Homélie pour l’Epiphanie, Paroisse Saint-Charles-de-Foucauld, Eglise Saint-François et Paroisse Saint-Martin, Roubaix, 3 et 4 janvier 2026.

Ils sont là les mages aux pieds de l’Enfant et de sa mère. Ils viennent de loin, de l’orient. Ils ont suivi l’étoile. Ils se prosternent et offrent leurs présents, l’or, l’encens et la myrrhe. 

Quelle belle histoire, si belle que nous attendons les mages avec impatience dans nos crèches revêtus de leurs atours. Nous leur avons donné des noms, Melchior, Gaspar et Balthazar. On leur attribue diverses origines, la Perse, l’Inde, l’Arabie ou on en fait des représentants des grands continents connus à l’époque : l’Europe, l’Asie, l’Afrique. Peu importe. Ils sont la figure des nations païennes, les représentant de l’humanité qui converge vers Bethléem et confesse le Christ Sauveur. Car, c’est bien cela que nous célébrons aujourd’hui. La naissance de Jésus était passée bien inaperçue, excepté pour les bergers des alentours instruits par les anges du ciel.
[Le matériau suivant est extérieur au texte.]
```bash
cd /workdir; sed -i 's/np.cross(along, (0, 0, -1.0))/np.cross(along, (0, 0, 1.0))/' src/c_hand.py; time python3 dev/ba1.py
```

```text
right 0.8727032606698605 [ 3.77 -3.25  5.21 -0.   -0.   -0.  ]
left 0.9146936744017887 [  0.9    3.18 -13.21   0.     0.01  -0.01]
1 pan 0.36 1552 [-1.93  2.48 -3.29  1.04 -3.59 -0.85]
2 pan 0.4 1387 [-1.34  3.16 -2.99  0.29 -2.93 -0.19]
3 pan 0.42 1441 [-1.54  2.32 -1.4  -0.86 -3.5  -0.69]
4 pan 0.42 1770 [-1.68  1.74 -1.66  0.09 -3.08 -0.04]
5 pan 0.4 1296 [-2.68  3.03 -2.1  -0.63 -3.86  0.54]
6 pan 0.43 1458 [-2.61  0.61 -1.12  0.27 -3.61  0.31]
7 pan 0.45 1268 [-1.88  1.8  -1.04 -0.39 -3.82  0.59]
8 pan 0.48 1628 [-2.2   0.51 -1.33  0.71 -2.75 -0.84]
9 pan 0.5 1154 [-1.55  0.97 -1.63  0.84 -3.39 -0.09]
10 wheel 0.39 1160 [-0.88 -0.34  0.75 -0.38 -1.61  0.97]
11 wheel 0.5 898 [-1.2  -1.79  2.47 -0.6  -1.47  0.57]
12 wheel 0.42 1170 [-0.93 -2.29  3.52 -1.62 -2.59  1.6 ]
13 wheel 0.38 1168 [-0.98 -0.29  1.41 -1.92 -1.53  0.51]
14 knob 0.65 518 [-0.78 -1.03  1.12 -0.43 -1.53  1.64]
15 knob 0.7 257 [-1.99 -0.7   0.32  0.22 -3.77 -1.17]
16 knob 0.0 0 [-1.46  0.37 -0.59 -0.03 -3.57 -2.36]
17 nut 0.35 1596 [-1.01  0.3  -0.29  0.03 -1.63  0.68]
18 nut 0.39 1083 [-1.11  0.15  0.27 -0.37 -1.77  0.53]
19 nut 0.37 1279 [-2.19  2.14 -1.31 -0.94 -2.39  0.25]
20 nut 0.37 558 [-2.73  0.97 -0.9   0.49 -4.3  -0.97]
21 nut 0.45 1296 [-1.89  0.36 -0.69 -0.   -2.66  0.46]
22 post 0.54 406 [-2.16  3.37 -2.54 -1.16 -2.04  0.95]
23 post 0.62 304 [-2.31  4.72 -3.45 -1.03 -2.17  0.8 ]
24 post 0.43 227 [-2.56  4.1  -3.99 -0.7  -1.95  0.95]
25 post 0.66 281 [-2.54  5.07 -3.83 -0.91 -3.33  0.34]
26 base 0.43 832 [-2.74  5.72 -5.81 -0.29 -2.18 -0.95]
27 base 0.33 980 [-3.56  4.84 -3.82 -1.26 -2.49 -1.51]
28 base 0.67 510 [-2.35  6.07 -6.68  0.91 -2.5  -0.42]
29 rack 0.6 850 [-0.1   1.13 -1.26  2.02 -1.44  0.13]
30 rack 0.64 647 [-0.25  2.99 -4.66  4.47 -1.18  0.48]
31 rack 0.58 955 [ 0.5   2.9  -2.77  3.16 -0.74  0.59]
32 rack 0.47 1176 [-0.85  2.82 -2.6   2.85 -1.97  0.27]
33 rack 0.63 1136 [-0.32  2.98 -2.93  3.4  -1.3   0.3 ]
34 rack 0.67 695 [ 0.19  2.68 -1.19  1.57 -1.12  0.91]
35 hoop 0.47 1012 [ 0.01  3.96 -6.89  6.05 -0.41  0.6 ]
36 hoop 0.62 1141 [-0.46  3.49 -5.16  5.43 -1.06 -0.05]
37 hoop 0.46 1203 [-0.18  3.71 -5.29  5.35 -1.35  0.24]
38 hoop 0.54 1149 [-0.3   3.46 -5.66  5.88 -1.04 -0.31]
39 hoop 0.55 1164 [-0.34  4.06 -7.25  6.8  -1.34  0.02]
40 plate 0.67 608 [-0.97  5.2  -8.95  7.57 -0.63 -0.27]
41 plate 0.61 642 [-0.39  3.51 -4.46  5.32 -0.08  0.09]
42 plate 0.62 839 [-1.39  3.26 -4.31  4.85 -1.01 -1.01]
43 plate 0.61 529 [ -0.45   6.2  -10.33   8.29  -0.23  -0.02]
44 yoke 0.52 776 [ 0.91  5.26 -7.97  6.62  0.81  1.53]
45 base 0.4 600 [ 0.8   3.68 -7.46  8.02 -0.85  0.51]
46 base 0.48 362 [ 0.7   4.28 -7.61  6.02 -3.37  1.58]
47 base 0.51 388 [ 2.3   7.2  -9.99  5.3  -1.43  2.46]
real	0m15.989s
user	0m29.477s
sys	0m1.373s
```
Désormais, c’est le monde entier qui est là et qui rend hommage à l’Enfant-Dieu grâce auquel tous, nous pouvons devenir enfants de Dieu.

Les mages représentent l’humanité en quête de vérité. C’est la diversité des sagesses et des religions. C’est le besoin de repères, la recherche de sens qui caractérise tant d’hommes et de femmes d’aujourd’hui, surtout des jeunes, élevés en dehors de toute tradition. Comme chacun de nous, ils s’interrogent sur la vie, la mort, l’amour, la souffrance, le pourquoi du mal et de la violence. Peut-on être heureux ? Y-a-t-il une vie après la mort ? Dieu existe-t-il ? Qui a raison dans le grand concert des croyances ? Les questions ne manquent pas et nous les partageons avec nos contemporains. La réponse chrétienne est là devant nos yeux : c’est un petit enfant dans les bras de sa mère, Dieu fait homme, un Dieu qui nous invite à le suivre sur le chemin de l’humilité, un Fils qui nomme Dieu Père et s’en remettra à lui dans la confiance quand la violence aura raison de lui sur la croix. C’est lui que les mages adorent en offrant l’or au roi d’humilité, l’encens au Dieu, la myrrhe pour embaumer son corps supplicié dans l’attente de la résurrection. 

Père Bruno CAZIN, curé des Paroisses Saint-Martin et Saint-Charles-de-Foucauld, doyen de Roubaix.